Third Eye”, outro diálogo intrapessoal, é a faixa mais poderosa no que diz respeito a se recompor e ir em busca da superação. Empoderamento e amor-próprio são gritados aos sete-ventos, e a mudança é muito mais que bem-vinda, é necessária, imprescindível. “St. Jude” mantem o diálogo, mas de uma forma mais pacífica. Livre de toda a culpa, com a visão clara e objetiva, a compreensão chega e repousa sobre ela. Seguir em frente não é mais opção, é fato, e a dor não mais a impede. “Mother” encerra o álbum de forma apoteótica, onde ela clama por renascimento e fortalecimento, mas sempre de olhos abertos e mente fincada na realidade e em tudo o que aprendeu para chegar onde chegou. 
O álbum é o projeto mais coeso da banda até agora, mostrando uma história que se inicia e segue até uma conclusão, cumprindo perfeitamente com o que é proposto, onde cada faixa é mais que um relato extremamente pessoal, é a purgação de seus demônios e pecados pessoais em busca de uma luz no fim do túnel.
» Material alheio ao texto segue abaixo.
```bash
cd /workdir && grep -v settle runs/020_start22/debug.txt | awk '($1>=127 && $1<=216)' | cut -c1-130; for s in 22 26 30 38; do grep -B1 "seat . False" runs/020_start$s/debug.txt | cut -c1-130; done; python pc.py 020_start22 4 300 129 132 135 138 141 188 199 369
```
É a necessidade de fugir a toxicidade de um relacionamento de esforço unilateral, que a fez esquecer de si mesma em todas as formas, transformando-a numa estranha e destruidora criatura que, agora livre, descobre em si razões, motivos e capacidades que nem ela mesmo conhecia ou pensava conhecer. E além de todos os esforços pessoais, o tempo – um dos maiores personagens nessa trajetória – foi essencial.
Há raiva, saudades, angústias, medos e tristezas nas letras desse álbum. Contudo, a apresentação tão cheia de metáforas e alegorias torna a obra uma aventura lírica e transcendental para  quem a ouve.
Com certeza é um dos álbuns mais poderosos que já ouvi e um dos melhores e mais complexos trabalhos da banda até hoje, elevando a qualidade deles como artistas a um nível muito mais elevado. A Divina Comédia de Florence, saindo do Purgatório confuso e passando pelos andares do Inferno, ela finalmente alcançou o seu Paraíso.

Tracklist:
01. Ship To Wreck
02. What Kind Of Men
03. How Big, How Blue, How Beautiful
04. Queen Of Peace
05. Various Storms & Saints
06. Delilah
07. Long & Lost
08. Caught
09. Third Eye
10. St. Jude
11. Mother

Florence + The Machine - What Kind Of Man (The Odyssey – Chapter 1)
Directed by Vincent Haycock,
choreographed by Ryan Heffington.

P.s.: Desse álbum nasceu o curta "A Odisséia", que é a junção dos vídeos lançados em single - e mais uns videos curtos entre eles -, numa narrativa visual deslumbrante. As referências se multiplicam, então optei por não tratar dela no texto. Mas é um complemento lindo e indispensável ao álbum.